Tuesday, July 31, 2012

A dying party

I am inclined to agree with Paul Little that we are, in his words, witnessing the long, slow and inevitable death of the Labour Party. There is nothing inherently tragic about this. Parties are formed, rise up, win power, lose it, fade away all the time. Exactly 100 years ago it might have seemed to New Zealand voters that the Liberal and Reform parties were the only games in town, so dominant were they; yet within 25 years both were history. The same fate would have befallen Labour sooner or later, whatever it did; but it seems to be happening sooner for one overwhelming reason: the party has never truly recovered from what it did to itself in the 1980s - a time of political betrayal, I'd suggest, pretty much unequalled among Western democracies. Something broke in Labour then, and although it kept going out of sheer historical momentum, even winning power again under the wily Helen Clark, it feels more and more, with every passing month, as though it's running on empty now. No matter how it flossies itself up and piles on the pancake make-up, it can't conceal that, essentially, it no longer has a clear core of political philosophy. In the immediacy of the daily grind of politics that might not seem to matter much but in the long run it begins to tell with voters. A party has to stand for something distinctive and different; and Labour these days is at best National-lite. Even so, it could have gone on for quite a while yet as 'one of the two main parties,' so long as a credible alternative didn't arise. That, as Little says, has now happened with the emergence of the Greens as a real political force. Whatever you think of the Greens, it can't be denied that they have a clear core of political philosophy - and one much more in tune with the times than Labour's blurry jumble. Everything points to the Greens gradually supplanting Labour as National's major rival, either by subsuming it, merging with it or simply overtaking it poll by poll in voters' affections. It could even happen relatively suddenly, if there were another global or national crisis, or Labour did something seriously stupid. The Greens won't last forever either; probably in time their name will come to seem as much of an anachronism as Labour's is now. But for the moment, and for the first half of this century anyway, they have a following wind; and Labour has run out of puff.

3 comments:

Pete George said...

You could be right about Labour, they are really struggling to find a unified and coherent purpose.

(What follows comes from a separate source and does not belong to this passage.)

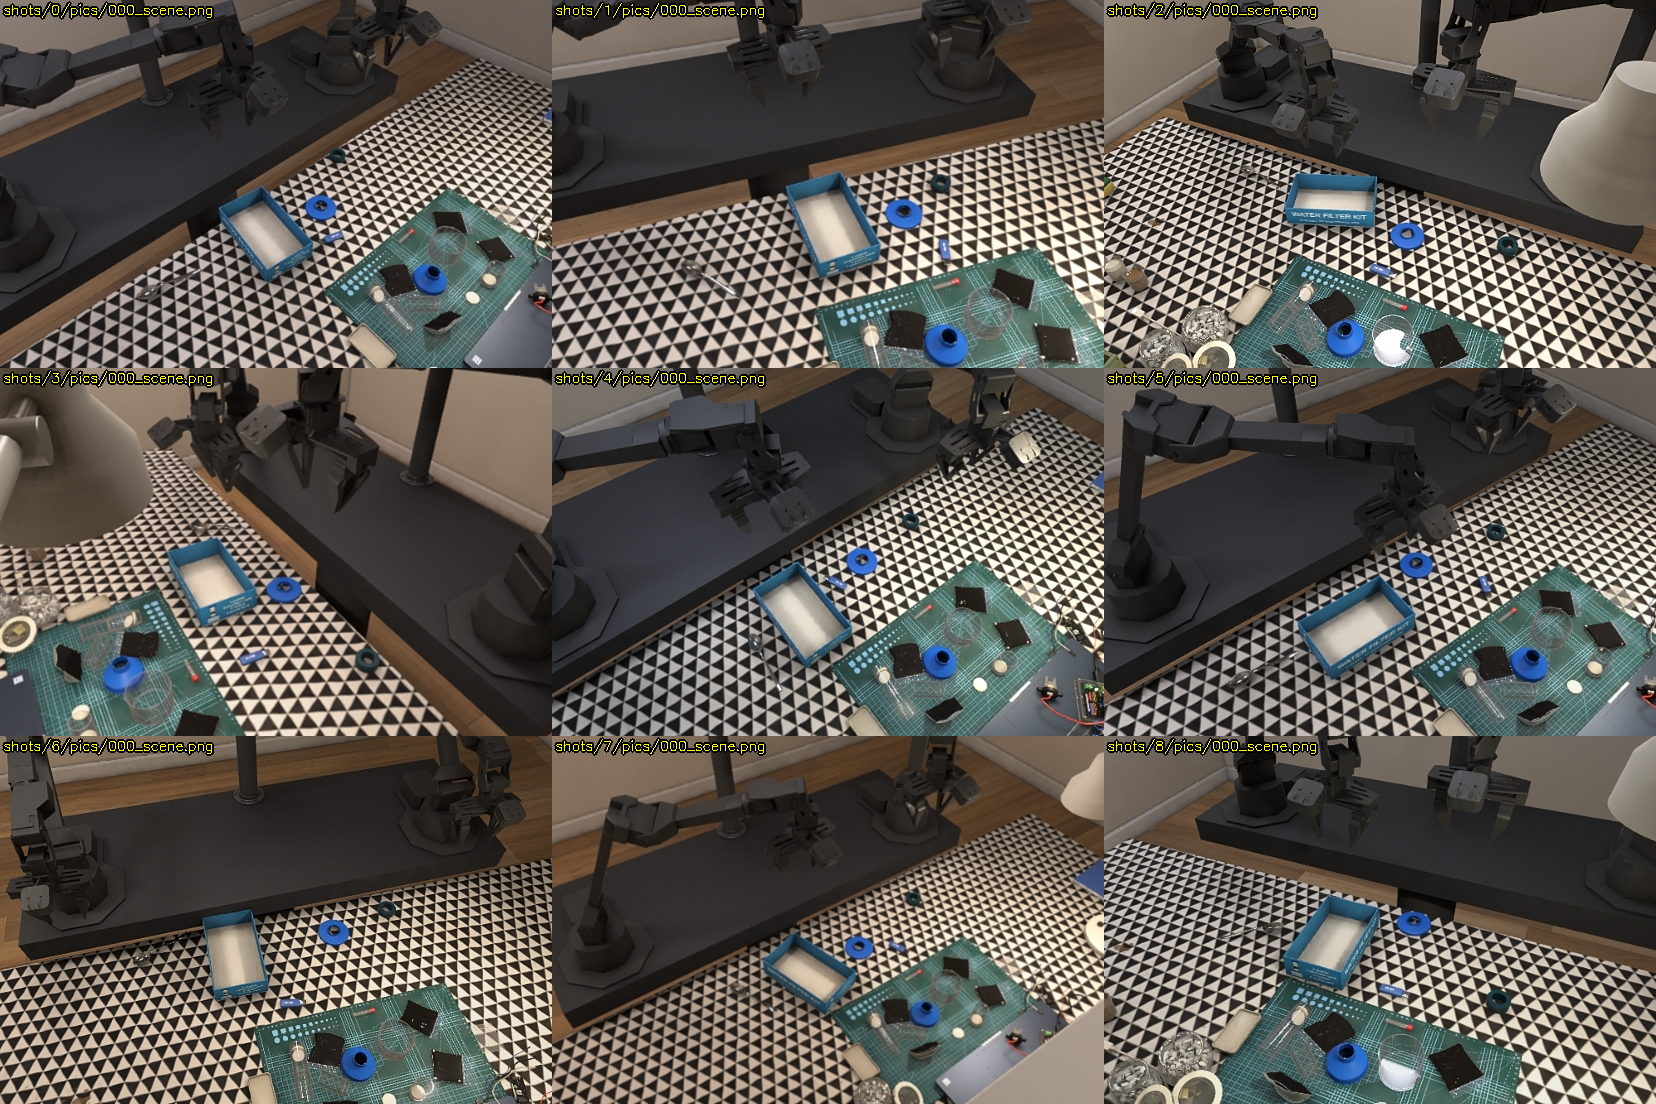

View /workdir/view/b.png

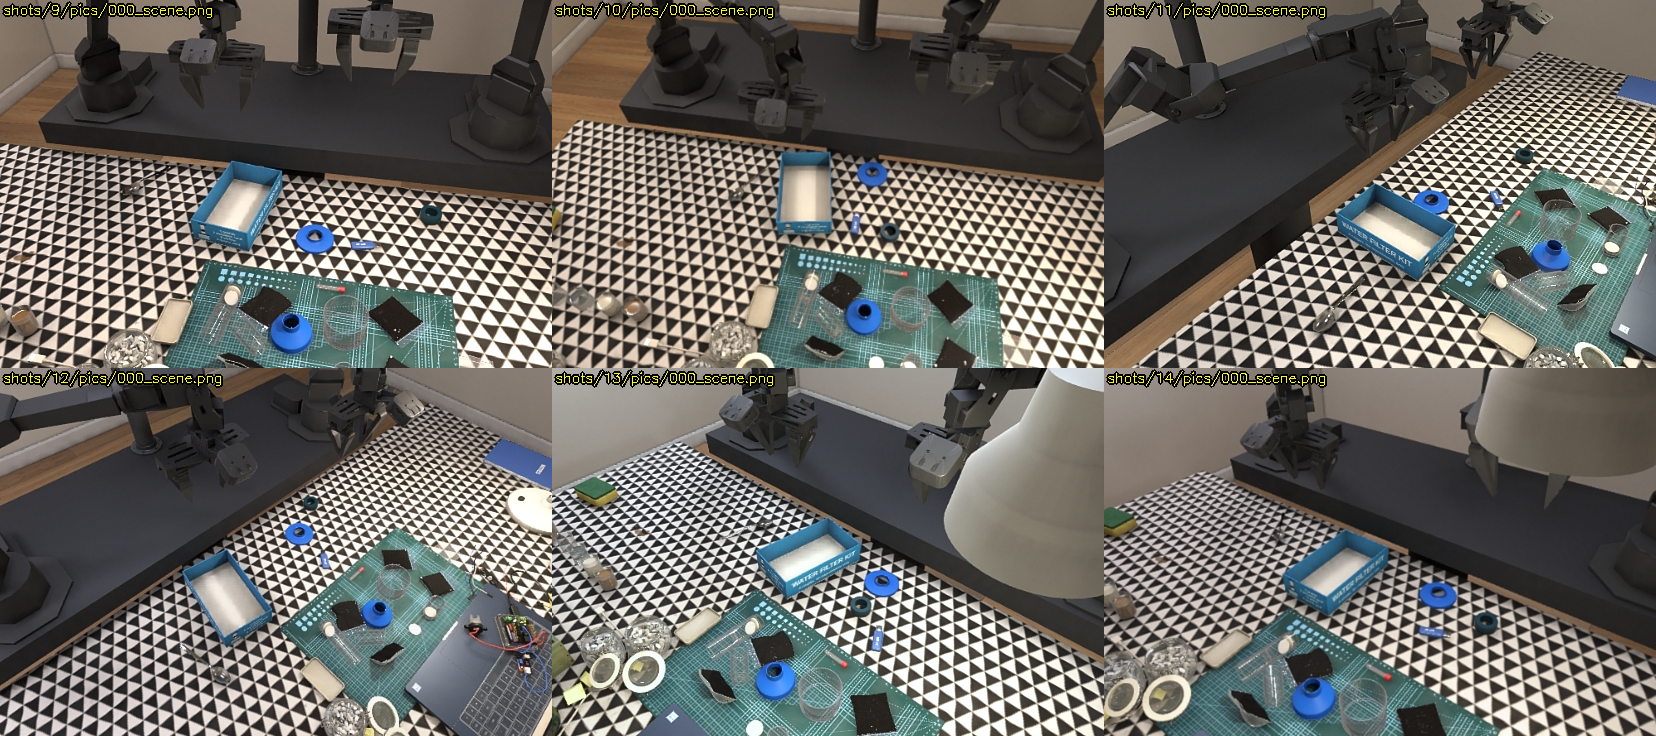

But I have my doubts that Greens will take their space - I think there's already signs of a strong "some Green's good but not too much" feeling.

Mark said...

Well it's just a nonsense. You build an argument by saying the something went wrong in the 1980s. That may be true but it was far from the end of Labour, its ideals and supporters.
MMP has helped our political discourse by allowing many different parties to claim their place. Does this mean there is no place for a mainstream, ethnically and socially diverse party to promote fair and progressive economic policies and equally responsible social protections?

Denis Welch said...

I take your point; and I'd be happy to be proved wrong, as Labour has many good people and good policies. It will probably survive for many years yet, in one form or another. But it does seem to me to have lost that quality of distinctiveness that a successful party needs; there is not enough political glue binding it together to make it work properly. Just look, for instance, at what David Parker is saying and then at what David Cunliffe is saying.
Only the momentum of its own history keeps Labour going; but it looks more and more to me like a mourner at its own funeral.